I have found that as I changed and became healthier, the people who were/are most critical of me, started flipping out....they want things the way they were:
which was me allowing them to DUMP their negative crap all over me, actually INSISTING on it,. I think Harriet Lerner describes this perfectly in "the Dance of Anger". They want you back in the role they created for you!
Good for you, Bloopsy, for getting sick of it. Good for you for NOT putting up anymore.
Boy do I know this one: they try the one thing (still ) that will get me: pity. I feel sorry for them, I think less of myself...they imply that for me NOT to be their emotional toilet is selfishness on my part...so I give in!
ARRRRGGGGGHHH!!!
You are doing exactly the right thing in announcing out loud (to who ever...us I guess) how that makes you feel.
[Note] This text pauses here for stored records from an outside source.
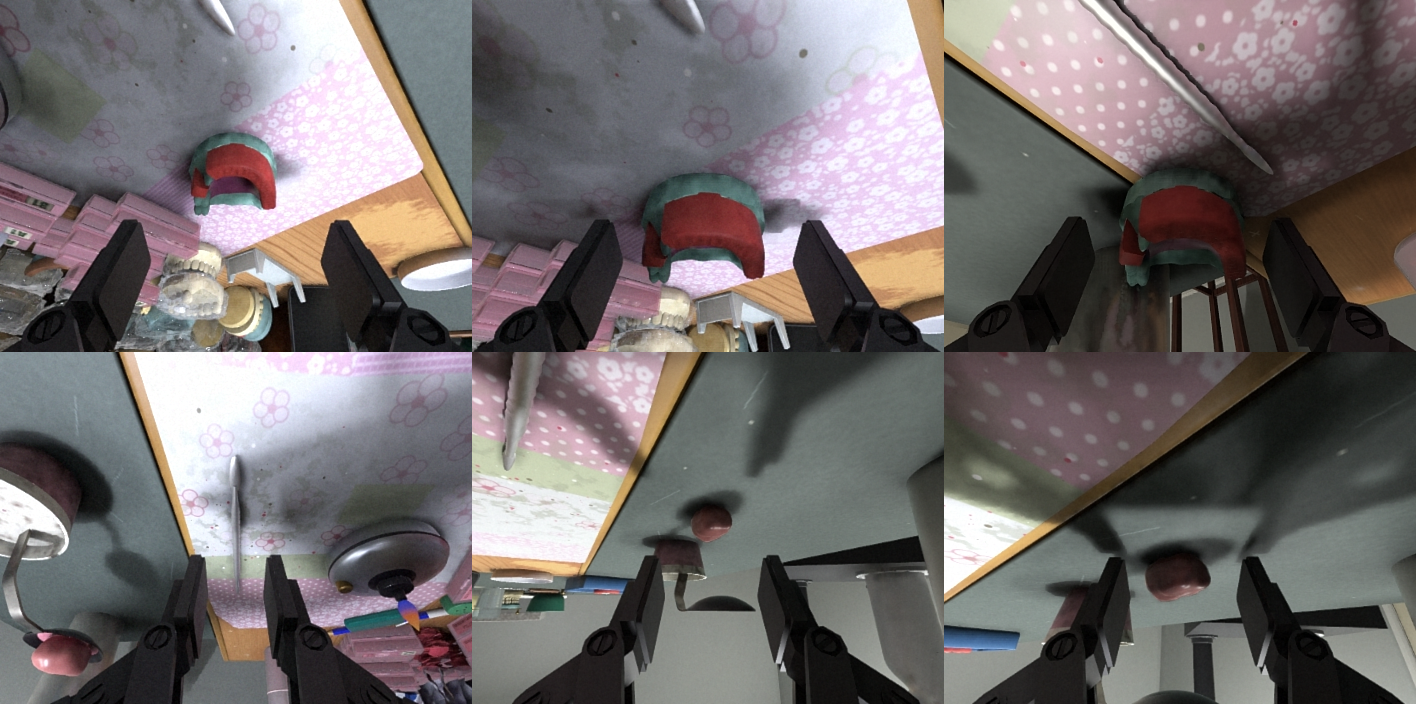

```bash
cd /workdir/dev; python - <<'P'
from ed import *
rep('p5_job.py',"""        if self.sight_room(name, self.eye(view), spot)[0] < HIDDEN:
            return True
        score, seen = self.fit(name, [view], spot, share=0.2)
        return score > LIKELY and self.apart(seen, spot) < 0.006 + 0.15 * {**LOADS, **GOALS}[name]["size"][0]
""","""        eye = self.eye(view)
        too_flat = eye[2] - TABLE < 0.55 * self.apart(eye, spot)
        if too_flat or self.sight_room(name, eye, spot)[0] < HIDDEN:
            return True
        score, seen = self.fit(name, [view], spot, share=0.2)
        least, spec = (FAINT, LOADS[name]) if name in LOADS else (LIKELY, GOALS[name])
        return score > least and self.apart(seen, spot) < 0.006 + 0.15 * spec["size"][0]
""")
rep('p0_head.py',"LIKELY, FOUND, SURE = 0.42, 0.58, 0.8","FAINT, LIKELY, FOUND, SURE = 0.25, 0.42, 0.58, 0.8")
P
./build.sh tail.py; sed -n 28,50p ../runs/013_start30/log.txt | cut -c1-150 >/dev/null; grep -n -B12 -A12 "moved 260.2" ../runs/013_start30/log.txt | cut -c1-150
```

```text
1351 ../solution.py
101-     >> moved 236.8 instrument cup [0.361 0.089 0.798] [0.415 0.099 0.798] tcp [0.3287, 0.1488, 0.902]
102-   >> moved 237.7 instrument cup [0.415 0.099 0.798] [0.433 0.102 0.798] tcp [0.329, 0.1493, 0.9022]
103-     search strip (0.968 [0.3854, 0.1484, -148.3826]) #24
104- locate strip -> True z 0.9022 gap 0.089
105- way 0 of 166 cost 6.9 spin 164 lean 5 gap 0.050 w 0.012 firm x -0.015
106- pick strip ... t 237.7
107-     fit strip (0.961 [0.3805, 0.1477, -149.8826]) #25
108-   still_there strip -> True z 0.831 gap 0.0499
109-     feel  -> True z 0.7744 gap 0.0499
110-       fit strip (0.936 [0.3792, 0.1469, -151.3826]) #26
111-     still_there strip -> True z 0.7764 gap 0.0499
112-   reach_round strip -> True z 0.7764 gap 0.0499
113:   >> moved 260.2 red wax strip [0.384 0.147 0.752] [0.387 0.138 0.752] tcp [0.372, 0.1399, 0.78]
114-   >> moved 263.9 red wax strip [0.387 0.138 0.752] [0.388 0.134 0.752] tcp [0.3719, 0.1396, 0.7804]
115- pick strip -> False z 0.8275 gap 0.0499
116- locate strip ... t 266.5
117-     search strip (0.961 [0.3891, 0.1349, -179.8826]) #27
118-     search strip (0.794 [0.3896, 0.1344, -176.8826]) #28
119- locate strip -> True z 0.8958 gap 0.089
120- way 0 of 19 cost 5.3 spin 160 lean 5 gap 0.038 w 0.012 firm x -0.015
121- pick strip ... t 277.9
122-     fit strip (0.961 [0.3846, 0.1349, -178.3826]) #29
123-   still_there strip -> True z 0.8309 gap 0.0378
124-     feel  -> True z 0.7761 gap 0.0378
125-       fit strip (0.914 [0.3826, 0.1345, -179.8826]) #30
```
That is the first step in letting this negative energy they dump on you go.
Honestly, when I realized that it was OTHER PEOPLE"S ENERGY that I was holding onto.....it was quite a revelation!
The other day, I kept hurting myself, physically, like running into tree limbs, falling, hitting my chin, etc..., one thing right after another, feeling really bad, got into an arguement with my daughter, etc..
It was clear something was up, and these clumsy accidents and bad mood were no coincidence. When I stopped to think about what was happening, I realized I was still really angry about the recent legal and emotional bullying my ex has been doing. HIS negative energy was still hanging around me...I was still holding onto it! I had never really SAID outloud, as you just did how really bad what he does makes me feel. I laughed about it, I said: "oh, I can let this go, I always do" but I never really acknowledged how rotten I felt.
You know that saying: you can't let something go that you are not holding? Well....admitting I was holding it helped me to really let it go.
I am still amazed every time I figure something out (and then don't always do what I've figured out).
Hang in there, Bloopsy. You are right on the money....Your boundaries were crossed. You have every right to be pissed.